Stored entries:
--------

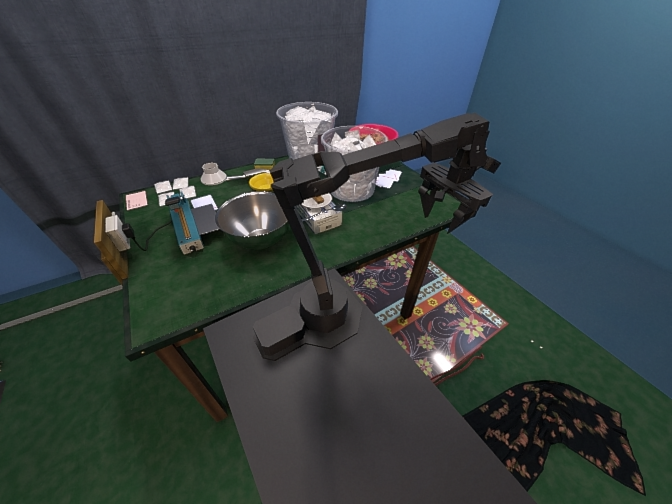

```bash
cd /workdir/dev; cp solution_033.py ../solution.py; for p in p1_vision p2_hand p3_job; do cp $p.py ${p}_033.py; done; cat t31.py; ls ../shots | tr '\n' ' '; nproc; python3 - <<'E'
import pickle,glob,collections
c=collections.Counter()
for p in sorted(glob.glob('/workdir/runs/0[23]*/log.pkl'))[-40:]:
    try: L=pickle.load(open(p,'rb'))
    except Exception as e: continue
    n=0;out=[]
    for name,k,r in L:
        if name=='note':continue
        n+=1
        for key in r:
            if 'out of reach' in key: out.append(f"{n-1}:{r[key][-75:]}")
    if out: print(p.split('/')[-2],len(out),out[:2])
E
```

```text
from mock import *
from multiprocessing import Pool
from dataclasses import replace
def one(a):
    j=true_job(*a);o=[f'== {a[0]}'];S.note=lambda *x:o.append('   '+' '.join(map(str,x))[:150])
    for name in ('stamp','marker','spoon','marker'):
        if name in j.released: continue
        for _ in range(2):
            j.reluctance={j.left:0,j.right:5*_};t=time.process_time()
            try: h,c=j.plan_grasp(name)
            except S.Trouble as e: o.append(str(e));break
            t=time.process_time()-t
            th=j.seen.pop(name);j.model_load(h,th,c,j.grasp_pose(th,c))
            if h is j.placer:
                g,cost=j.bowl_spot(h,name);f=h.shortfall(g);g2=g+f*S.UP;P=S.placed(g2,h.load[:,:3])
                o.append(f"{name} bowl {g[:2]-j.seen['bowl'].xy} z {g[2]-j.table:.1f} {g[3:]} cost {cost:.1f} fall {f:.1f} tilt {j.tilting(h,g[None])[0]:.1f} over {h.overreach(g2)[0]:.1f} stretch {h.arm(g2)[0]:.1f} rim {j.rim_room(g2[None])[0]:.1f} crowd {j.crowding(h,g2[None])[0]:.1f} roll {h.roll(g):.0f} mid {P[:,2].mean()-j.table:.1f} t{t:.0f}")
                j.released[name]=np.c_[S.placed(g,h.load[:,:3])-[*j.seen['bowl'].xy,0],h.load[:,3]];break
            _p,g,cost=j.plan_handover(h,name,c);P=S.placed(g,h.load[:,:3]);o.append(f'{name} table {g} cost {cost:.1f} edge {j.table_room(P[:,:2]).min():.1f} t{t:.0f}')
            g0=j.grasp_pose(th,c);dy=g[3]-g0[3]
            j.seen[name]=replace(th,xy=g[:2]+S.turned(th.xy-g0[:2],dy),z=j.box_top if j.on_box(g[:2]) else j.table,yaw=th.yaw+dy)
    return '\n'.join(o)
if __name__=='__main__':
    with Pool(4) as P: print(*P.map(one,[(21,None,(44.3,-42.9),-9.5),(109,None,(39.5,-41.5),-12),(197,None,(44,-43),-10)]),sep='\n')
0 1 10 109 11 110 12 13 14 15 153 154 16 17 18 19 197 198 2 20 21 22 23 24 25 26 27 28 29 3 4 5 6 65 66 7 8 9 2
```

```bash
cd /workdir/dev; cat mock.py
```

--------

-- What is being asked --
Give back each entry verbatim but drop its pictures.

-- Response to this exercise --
```bash
cd /workdir/dev; cp solution_033.py ../solution.py; for p in p1_vision p2_hand p3_job; do cp $p.py ${p}_033.py; done; cat t31.py; ls ../shots | tr '\n' ' '; nproc; python3 - <<'E'
import pickle,glob,collections
c=collections.Counter()
for p in sorted(glob.glob('/workdir/runs/0[23]*/log.pkl'))[-40:]:
    try: L=pickle.load(open(p,'rb'))
    except Exception as e: continue
    n=0;out=[]
    for name,k,r in L:
        if name=='note':continue
        n+=1
        for key in r:
            if 'out of reach' in key: out.append(f"{n-1}:{r[key][-75:]}")
    if out: print(p.split('/')[-2],len(out),out[:2])
E
```

```text
from mock import *
from multiprocessing import Pool
from dataclasses import replace
def one(a):
    j=true_job(*a);o=[f'== {a[0]}'];S.note=lambda *x:o.append('   '+' '.join(map(str,x))[:150])
    for name in ('stamp','marker','spoon','marker'):
        if name in j.released: continue
        for _ in range(2):
            j.reluctance={j.left:0,j.right:5*_};t=time.process_time()
            try: h,c=j.plan_grasp(name)
            except S.Trouble as e: o.append(str(e));break
            t=time.process_time()-t
            th=j.seen.pop(name);j.model_load(h,th,c,j.grasp_pose(th,c))
            if h is j.placer:
                g,cost=j.bowl_spot(h,name);f=h.shortfall(g);g2=g+f*S.UP;P=S.placed(g2,h.load[:,:3])
                o.append(f"{name} bowl {g[:2]-j.seen['bowl'].xy} z {g[2]-j.table:.1f} {g[3:]} cost {cost:.1f} fall {f:.1f} tilt {j.tilting(h,g[None])[0]:.1f} over {h.overreach(g2)[0]:.1f} stretch {h.arm(g2)[0]:.1f} rim {j.rim_room(g2[None])[0]:.1f} crowd {j.crowding(h,g2[None])[0]:.1f} roll {h.roll(g):.0f} mid {P[:,2].mean()-j.table:.1f} t{t:.0f}")
                j.released[name]=np.c_[S.placed(g,h.load[:,:3])-[*j.seen['bowl'].xy,0],h.load[:,3]];break
            _p,g,cost=j.plan_handover(h,name,c);P=S.placed(g,h.load[:,:3]);o.append(f'{name} table {g} cost {cost:.1f} edge {j.table_room(P[:,:2]).min():.1f} t{t:.0f}')
            g0=j.grasp_pose(th,c);dy=g[3]-g0[3]
            j.seen[name]=replace(th,xy=g[:2]+S.turned(th.xy-g0[:2],dy),z=j.box_top if j.on_box(g[:2]) else j.table,yaw=th.yaw+dy)
    return '\n'.join(o)
if __name__=='__main__':
    with Pool(4) as P: print(*P.map(one,[(21,None,(44.3,-42.9),-9.5),(109,None,(39.5,-41.5),-12),(197,None,(44,-43),-10)]),sep='\n')
0 1 10 109 11 110 12 13 14 15 153 154 16 17 18 19 197 198 2 20 21 22 23 24 25 26 27 28 29 3 4 5 6 65 66 7 8 9 2
```

```bash
cd /workdir/dev; cat mock.py
```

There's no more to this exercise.